La teoría del caso: entre el método y el estilo propio

Danissa Ramos Caparachin

Bachiller en Derecho por la UNMSM
Miembro honorario del Grupo de Estudios Sociedades

Fuente: https://chapmanwilches.com/

En algún momento de la carrera de Derecho o al iniciar la práctica profesional, todo estudiante se enfrenta a la pregunta de cómo construir una teoría de caso y se pregunta si existe un método específico para su construcción. Sin embargo, lejos de ser una interrogante meramente técnica, tiene implicancias en la manera en que cada abogado entiende su rol y en cómo proyecta su identidad profesional.

Lo más curioso es que, muchas veces, ni siquiera somos nosotros quienes tomamos esa decisión de forma consciente, sino que se va formando con la práctica diaria. Al final, la manera de estructurar una teoría de caso nace tanto de la formación recibida como de las oportunidades y contextos en que ejercemos.

En principio, resulta especialmente útil apoyarse en el método IRAC, pues permite identificar la cuestión jurídica, aplicar la norma y extraer conclusiones de manera ordenada. Talavera Cano (2018) lo describe como “los 4 pasos de una metodología diseñada para analizar y resolver un problema jurídico: Issues, Rule, Application y Conclusion, que ayudan a construir una teoría del caso sólida y persuasiva”.

En el contexto peruano, autores como Bullard y Ezcurra (2018) han propuesto siete elementos prácticos que pueden servir de guía a los abogados al momento de estructurar su caso: (i) honestidad, (ii) conocer a la audiencia, es decir, a la autoridad que decidirá el caso, (iii) prepararse a profundidad, (iv) definir la meta y asumir el control, (v) concentrarse en los hechos, (vi) escribir como un publicista y (vii) pintar un cuadro con la presentación oral.

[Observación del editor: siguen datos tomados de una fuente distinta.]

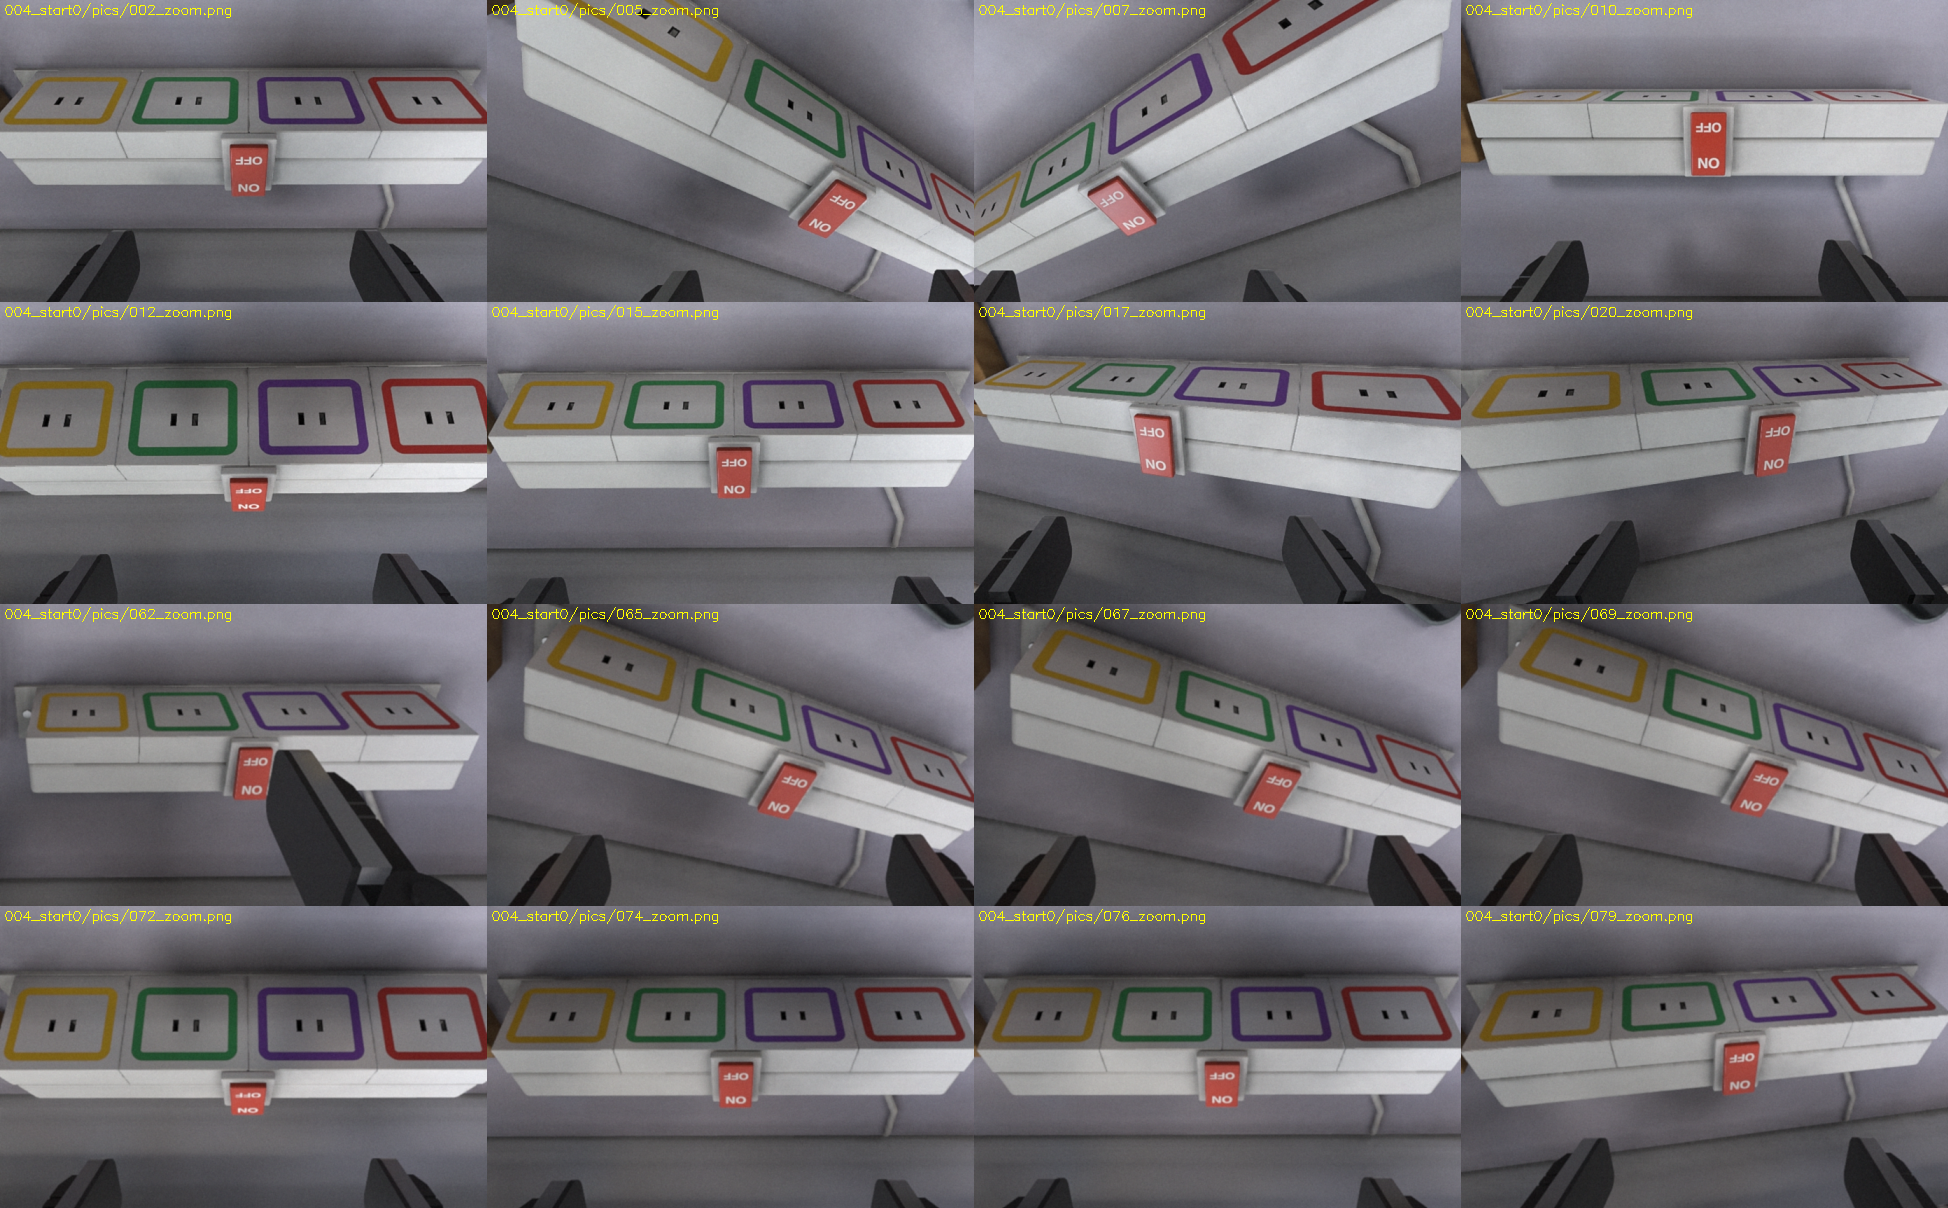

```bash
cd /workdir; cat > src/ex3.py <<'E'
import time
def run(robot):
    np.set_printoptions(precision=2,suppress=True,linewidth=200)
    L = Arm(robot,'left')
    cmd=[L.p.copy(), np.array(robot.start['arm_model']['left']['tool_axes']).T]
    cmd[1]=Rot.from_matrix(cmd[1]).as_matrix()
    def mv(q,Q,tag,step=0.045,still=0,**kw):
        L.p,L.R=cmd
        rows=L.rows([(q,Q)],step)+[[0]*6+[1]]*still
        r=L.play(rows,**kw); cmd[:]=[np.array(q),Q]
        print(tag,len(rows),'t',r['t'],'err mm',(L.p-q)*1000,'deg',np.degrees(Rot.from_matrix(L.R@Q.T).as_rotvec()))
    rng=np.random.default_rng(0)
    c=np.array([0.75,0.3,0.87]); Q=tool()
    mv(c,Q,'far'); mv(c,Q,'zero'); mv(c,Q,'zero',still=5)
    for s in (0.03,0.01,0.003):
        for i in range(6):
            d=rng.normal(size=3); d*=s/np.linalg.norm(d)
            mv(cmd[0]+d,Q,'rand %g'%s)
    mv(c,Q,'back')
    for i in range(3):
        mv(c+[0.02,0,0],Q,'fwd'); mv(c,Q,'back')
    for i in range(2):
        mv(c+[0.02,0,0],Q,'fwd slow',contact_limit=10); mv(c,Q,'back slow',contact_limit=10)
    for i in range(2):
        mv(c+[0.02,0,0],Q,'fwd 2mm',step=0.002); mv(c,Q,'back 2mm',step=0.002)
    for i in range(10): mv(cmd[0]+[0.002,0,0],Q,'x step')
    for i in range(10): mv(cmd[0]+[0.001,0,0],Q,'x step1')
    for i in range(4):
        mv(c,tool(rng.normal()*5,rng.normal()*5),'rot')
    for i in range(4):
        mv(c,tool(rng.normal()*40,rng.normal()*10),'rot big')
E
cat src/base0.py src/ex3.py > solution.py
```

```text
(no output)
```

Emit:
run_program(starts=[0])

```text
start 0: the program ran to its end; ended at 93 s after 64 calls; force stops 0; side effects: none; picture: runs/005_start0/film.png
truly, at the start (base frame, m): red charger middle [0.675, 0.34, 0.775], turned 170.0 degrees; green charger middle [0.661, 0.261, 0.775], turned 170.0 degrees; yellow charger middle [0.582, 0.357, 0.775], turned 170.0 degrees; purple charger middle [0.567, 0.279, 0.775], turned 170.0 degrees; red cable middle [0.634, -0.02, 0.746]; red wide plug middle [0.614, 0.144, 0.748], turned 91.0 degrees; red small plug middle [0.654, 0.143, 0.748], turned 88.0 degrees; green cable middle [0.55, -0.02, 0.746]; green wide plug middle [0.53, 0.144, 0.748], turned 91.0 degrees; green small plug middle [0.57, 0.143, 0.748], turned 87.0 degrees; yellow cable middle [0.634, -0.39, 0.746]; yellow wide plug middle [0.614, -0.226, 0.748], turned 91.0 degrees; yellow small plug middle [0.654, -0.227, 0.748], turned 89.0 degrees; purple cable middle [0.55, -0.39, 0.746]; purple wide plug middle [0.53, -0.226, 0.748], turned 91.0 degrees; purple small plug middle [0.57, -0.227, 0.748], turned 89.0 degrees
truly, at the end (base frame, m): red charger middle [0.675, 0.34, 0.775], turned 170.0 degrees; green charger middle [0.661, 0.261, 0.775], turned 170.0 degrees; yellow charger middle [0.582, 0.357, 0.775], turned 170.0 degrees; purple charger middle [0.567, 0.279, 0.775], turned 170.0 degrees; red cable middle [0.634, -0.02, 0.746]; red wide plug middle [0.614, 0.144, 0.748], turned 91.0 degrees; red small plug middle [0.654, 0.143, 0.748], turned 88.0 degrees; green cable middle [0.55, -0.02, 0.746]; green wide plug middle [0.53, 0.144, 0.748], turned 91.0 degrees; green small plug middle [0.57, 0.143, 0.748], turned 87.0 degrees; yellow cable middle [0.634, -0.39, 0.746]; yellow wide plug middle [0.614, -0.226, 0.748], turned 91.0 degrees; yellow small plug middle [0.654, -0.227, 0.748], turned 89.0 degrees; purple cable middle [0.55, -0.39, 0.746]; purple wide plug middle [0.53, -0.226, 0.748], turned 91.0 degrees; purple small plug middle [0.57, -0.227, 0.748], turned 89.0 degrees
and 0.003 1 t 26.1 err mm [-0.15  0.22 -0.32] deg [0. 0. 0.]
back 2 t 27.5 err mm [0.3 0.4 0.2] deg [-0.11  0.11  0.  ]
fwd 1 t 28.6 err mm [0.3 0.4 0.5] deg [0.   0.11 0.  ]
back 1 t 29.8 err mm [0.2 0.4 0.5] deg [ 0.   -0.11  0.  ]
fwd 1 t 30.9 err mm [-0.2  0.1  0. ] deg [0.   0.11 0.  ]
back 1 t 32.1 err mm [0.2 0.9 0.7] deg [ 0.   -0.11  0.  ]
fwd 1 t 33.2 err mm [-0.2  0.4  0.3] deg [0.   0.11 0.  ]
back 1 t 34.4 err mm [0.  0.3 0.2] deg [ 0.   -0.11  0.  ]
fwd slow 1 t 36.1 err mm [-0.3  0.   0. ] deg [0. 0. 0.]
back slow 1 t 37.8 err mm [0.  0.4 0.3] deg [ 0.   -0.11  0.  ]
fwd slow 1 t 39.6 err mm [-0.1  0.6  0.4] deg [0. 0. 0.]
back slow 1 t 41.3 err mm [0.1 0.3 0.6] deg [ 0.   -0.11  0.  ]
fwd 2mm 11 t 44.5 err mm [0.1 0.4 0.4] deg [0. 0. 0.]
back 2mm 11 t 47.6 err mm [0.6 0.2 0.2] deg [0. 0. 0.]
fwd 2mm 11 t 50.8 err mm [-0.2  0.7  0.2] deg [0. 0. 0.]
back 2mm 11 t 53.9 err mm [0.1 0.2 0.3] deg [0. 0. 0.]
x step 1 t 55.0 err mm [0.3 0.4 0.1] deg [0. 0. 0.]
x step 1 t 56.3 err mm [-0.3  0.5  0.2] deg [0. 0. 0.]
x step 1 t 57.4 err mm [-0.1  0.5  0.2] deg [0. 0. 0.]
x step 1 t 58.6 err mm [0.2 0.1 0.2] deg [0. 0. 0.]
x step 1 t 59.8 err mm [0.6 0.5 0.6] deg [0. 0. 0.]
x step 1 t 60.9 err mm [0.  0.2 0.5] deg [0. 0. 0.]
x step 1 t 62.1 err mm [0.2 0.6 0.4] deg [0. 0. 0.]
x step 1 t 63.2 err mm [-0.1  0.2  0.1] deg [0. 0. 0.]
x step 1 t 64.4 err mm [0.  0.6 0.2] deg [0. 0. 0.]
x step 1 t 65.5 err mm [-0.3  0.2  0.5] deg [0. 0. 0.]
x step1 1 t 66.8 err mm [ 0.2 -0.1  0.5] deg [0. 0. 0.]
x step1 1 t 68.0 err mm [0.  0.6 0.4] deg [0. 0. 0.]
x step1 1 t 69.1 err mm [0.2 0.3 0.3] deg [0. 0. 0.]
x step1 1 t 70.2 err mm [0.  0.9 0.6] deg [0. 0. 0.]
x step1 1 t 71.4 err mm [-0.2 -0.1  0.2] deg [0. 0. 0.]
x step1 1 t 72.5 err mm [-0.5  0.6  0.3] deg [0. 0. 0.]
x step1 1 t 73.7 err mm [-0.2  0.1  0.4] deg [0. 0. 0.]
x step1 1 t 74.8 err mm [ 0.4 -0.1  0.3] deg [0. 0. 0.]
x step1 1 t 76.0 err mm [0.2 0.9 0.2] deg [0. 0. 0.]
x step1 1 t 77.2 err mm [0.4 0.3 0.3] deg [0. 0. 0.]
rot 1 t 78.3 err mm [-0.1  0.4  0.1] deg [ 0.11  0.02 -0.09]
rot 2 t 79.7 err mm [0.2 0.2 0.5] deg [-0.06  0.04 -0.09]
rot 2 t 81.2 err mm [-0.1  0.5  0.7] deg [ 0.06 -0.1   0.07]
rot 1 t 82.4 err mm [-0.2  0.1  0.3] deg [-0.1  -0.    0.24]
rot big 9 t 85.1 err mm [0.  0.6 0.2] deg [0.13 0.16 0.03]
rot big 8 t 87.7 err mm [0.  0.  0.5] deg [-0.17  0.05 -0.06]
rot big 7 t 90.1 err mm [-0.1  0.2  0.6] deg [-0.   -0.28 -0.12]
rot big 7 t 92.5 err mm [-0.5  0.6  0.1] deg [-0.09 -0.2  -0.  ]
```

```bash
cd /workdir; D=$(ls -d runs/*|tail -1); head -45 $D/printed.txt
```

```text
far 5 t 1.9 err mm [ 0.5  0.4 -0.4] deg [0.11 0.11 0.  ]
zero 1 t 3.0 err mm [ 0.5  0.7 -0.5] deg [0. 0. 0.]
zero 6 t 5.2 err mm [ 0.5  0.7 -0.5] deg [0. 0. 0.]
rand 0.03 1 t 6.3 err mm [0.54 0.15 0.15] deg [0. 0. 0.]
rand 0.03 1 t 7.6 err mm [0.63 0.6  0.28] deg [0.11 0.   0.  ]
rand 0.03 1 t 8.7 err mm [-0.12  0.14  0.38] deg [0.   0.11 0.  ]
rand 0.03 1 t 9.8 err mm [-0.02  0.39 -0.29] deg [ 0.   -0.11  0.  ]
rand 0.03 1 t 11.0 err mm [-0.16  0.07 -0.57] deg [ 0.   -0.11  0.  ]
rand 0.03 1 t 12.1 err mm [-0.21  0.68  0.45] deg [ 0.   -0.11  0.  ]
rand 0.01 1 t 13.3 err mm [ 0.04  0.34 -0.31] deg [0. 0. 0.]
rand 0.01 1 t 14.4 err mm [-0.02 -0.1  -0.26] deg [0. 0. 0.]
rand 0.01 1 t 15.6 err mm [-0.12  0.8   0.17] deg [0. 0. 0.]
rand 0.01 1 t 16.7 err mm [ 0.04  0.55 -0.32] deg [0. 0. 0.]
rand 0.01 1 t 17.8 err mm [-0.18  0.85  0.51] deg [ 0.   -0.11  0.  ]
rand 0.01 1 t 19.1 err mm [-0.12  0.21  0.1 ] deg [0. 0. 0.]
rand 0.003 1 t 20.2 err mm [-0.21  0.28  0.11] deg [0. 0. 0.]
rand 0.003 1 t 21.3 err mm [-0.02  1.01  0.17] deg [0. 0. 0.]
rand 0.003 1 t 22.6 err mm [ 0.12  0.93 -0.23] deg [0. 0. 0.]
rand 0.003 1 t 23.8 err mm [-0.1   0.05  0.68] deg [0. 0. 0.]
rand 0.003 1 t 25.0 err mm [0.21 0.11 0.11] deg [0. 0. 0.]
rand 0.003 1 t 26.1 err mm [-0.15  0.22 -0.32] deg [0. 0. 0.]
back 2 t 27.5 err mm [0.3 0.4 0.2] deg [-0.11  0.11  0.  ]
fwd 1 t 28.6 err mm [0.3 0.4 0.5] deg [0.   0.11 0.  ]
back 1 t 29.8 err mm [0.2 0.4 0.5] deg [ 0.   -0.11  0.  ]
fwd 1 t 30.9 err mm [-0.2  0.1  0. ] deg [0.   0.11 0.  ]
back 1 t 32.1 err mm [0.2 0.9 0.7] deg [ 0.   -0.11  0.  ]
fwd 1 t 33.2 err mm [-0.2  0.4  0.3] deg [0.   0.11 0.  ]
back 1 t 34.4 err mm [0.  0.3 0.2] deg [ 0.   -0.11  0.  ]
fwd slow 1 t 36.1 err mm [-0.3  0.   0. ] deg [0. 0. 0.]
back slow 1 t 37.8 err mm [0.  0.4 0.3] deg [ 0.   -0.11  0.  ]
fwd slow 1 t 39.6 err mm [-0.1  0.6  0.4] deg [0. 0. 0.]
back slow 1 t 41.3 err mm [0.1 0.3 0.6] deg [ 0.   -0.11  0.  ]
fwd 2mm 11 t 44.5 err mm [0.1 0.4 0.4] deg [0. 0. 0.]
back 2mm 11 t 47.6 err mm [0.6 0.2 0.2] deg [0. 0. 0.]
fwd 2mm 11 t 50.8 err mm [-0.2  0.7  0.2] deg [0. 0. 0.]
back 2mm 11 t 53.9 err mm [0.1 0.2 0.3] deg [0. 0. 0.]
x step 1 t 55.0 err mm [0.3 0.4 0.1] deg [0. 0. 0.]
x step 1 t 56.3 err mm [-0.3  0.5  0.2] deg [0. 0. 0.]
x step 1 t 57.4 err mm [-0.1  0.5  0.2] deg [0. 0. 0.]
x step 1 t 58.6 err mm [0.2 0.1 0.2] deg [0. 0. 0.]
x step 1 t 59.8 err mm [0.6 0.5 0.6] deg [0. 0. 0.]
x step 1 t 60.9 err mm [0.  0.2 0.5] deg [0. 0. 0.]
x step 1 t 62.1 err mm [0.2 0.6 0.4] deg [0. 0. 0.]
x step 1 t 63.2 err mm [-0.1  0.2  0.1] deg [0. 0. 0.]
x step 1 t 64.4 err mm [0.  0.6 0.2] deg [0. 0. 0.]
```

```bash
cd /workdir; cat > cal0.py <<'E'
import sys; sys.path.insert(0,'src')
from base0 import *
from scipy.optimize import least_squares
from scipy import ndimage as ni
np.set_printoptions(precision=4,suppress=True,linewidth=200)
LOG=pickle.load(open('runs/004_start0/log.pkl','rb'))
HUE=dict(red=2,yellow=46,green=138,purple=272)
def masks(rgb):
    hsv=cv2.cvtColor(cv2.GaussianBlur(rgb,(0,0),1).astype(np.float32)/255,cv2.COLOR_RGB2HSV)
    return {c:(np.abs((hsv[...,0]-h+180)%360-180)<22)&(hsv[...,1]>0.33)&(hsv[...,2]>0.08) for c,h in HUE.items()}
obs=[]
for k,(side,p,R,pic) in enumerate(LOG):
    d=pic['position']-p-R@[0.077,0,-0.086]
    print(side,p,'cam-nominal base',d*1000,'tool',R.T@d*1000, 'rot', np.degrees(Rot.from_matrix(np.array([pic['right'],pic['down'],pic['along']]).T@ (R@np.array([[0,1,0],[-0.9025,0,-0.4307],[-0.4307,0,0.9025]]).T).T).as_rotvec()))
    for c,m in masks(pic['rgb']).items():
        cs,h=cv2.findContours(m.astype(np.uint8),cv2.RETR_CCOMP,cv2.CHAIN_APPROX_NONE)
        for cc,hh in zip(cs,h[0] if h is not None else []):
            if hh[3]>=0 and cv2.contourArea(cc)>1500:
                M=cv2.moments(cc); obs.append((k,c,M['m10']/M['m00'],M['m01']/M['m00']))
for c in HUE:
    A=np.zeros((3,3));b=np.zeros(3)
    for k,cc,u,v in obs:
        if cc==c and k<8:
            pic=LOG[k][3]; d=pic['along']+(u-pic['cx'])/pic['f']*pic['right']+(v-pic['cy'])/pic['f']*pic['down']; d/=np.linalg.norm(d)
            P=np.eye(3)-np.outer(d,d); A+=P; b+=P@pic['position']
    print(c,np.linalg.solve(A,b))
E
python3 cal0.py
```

No obstante, con la experiencia, muchos profesionales descubren que la teoría de caso no se limita a encajar en un molde, sino que se enriquece con un estilo personal. Algunos abogados parten de los hechos y luego buscan la norma que mejor los respalde; otros comienzan con un principio jurídico y a partir de allí construyen toda la historia. Esta flexibilidad otorga mayor libertad para adaptar la estrategia a cada caso concreto y puede generar una identidad profesional más auténtica.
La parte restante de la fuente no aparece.